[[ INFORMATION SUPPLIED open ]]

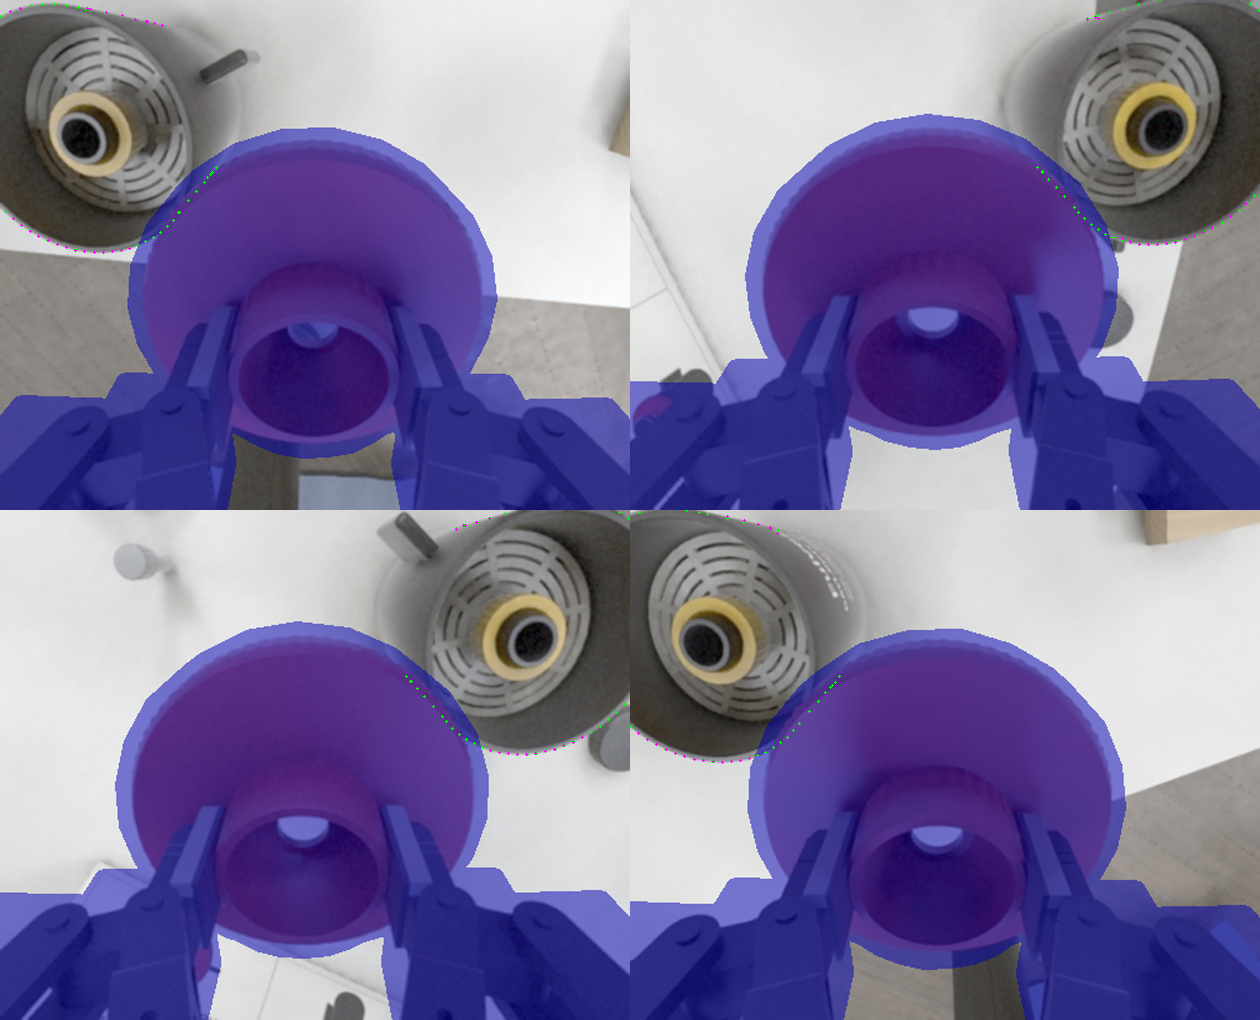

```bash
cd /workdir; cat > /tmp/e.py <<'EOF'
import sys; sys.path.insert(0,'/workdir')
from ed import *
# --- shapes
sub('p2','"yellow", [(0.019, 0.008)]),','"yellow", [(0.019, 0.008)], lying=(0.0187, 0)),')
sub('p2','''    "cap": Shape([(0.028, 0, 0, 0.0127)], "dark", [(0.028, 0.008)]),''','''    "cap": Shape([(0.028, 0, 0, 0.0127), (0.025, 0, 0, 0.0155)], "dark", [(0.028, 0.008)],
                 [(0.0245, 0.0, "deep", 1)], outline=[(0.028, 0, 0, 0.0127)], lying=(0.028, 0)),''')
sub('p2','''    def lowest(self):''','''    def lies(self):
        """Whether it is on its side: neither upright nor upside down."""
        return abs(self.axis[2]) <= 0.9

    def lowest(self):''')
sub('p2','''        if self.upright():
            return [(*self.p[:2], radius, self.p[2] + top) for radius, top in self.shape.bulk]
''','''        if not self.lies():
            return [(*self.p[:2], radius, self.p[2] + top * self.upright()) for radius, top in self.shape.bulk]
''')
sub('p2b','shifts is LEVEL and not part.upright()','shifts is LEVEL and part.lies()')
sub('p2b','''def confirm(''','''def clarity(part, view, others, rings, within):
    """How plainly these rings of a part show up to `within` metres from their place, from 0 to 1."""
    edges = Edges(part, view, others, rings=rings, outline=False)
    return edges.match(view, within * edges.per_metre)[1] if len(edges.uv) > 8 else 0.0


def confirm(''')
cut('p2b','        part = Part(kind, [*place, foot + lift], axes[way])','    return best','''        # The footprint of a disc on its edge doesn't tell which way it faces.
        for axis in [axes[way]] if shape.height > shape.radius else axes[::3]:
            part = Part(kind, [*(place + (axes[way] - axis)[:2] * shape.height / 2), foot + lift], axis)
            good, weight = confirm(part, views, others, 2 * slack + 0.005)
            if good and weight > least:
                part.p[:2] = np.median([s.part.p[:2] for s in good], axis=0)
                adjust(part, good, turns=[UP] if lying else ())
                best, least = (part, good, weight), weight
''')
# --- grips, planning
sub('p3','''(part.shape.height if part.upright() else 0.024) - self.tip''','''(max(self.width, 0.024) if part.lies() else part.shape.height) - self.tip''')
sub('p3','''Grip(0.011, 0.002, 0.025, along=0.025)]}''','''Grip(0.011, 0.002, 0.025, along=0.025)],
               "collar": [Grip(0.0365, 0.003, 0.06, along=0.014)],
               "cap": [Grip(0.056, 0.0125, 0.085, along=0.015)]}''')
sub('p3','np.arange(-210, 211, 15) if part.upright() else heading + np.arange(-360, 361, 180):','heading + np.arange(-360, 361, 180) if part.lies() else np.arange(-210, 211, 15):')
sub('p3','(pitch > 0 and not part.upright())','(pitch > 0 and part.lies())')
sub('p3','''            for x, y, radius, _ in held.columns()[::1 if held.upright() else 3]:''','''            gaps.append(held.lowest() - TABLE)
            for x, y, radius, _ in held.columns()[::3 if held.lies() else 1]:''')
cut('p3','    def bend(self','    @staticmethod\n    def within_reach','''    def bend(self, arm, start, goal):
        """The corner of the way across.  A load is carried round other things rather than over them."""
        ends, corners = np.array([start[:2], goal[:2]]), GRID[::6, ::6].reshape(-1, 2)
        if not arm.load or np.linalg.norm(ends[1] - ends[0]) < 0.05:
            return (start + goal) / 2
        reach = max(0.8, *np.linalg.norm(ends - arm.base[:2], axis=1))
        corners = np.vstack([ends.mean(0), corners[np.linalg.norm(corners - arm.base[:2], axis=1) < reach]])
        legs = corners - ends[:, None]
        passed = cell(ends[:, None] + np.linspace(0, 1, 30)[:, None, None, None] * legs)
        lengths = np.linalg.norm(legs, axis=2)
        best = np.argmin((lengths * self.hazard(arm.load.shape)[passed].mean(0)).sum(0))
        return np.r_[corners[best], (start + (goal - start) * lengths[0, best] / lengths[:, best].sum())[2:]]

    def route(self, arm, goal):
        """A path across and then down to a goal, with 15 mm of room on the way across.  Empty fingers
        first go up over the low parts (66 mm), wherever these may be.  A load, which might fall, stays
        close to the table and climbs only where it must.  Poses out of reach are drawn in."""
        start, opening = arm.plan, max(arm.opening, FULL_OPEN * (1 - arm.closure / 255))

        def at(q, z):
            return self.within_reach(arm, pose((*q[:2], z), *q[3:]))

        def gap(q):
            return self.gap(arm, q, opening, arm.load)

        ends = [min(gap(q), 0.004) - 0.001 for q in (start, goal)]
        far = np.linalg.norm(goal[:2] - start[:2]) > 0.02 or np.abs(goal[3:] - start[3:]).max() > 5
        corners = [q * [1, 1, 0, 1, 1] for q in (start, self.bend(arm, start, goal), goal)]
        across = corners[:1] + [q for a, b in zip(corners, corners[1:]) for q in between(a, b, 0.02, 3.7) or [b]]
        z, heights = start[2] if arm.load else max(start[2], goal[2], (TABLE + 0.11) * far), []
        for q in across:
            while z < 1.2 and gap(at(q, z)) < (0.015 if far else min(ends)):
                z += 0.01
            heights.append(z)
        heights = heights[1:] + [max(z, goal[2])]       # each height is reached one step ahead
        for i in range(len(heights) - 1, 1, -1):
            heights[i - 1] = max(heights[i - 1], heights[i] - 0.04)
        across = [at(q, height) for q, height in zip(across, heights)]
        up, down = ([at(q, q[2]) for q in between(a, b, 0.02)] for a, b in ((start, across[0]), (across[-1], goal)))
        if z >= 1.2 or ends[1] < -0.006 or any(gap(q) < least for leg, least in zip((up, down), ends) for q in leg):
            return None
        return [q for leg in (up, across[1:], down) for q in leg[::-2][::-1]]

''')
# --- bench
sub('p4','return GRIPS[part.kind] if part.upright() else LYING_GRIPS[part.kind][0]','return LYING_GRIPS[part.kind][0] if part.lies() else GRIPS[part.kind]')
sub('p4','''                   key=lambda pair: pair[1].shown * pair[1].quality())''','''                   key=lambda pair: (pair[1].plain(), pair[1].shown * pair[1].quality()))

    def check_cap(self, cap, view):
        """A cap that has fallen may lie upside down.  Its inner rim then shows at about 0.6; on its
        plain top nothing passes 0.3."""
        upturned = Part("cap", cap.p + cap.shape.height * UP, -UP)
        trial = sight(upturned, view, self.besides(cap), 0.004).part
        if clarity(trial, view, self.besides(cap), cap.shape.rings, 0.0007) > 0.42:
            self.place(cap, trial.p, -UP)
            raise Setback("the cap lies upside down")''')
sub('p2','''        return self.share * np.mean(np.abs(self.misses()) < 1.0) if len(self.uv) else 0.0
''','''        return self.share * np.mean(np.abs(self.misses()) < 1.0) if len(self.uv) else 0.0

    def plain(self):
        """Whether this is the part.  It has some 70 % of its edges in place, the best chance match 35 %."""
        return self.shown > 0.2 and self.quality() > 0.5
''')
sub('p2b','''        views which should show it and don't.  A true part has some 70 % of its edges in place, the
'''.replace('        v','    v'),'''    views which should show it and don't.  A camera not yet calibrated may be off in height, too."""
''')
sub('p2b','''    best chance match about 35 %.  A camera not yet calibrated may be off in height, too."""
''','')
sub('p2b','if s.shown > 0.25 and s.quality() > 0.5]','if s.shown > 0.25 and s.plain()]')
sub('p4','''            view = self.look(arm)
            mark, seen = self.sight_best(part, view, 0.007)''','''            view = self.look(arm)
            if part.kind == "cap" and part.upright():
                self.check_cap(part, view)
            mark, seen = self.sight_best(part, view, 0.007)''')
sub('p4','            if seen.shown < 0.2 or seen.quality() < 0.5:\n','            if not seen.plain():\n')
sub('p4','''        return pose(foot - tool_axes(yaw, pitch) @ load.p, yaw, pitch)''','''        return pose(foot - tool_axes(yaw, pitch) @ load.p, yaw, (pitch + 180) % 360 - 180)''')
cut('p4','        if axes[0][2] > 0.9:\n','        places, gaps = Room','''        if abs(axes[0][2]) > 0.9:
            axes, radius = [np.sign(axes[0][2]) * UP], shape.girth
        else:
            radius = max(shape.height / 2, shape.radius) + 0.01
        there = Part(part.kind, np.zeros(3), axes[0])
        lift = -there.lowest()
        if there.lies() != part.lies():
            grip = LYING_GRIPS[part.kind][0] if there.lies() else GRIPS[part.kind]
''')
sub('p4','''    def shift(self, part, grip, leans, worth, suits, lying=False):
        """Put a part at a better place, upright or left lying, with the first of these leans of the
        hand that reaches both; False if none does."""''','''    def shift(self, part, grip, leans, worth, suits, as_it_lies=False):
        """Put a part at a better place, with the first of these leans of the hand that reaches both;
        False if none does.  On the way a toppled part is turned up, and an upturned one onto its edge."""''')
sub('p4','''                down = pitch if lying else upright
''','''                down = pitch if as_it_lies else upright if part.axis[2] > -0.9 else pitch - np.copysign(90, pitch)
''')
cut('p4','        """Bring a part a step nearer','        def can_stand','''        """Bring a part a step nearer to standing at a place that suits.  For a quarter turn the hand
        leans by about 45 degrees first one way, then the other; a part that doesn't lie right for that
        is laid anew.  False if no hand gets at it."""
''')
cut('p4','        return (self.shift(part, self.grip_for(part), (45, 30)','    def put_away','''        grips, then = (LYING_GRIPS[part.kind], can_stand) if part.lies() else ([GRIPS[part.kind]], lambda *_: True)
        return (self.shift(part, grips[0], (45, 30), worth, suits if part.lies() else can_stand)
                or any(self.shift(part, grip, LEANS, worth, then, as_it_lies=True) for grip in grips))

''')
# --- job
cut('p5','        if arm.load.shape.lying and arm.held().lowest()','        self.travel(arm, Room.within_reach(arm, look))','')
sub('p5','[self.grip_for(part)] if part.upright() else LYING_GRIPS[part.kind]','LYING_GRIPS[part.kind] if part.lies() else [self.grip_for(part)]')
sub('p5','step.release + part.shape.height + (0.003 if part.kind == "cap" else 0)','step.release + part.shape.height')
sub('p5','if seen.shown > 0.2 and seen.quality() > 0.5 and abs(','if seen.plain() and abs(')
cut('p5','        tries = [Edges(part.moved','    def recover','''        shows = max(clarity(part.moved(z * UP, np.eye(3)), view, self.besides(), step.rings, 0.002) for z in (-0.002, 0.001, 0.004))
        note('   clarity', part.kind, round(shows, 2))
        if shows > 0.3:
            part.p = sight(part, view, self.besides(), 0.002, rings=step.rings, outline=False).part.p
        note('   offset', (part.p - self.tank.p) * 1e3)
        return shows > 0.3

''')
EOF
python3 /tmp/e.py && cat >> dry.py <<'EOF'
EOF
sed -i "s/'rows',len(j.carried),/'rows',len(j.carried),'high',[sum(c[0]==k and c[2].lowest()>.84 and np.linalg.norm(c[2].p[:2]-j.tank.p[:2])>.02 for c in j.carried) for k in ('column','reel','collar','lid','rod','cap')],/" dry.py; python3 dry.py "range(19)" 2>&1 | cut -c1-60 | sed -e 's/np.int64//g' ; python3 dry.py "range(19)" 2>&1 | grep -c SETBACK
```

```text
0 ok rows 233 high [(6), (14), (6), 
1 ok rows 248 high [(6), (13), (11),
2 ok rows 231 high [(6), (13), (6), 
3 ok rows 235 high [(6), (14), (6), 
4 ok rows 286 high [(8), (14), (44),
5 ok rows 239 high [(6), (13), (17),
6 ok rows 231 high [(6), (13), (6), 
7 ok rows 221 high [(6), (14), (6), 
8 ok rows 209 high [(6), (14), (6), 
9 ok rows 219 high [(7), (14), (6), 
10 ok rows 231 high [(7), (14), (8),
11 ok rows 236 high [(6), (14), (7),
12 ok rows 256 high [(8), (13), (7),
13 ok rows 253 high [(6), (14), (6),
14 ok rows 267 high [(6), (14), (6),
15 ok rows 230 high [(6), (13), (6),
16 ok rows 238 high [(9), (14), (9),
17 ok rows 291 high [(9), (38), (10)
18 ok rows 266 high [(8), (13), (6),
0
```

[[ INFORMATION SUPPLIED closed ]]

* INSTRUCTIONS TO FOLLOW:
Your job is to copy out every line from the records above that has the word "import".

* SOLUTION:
import sys; sys.path.insert(0,'/workdir')
from ed import *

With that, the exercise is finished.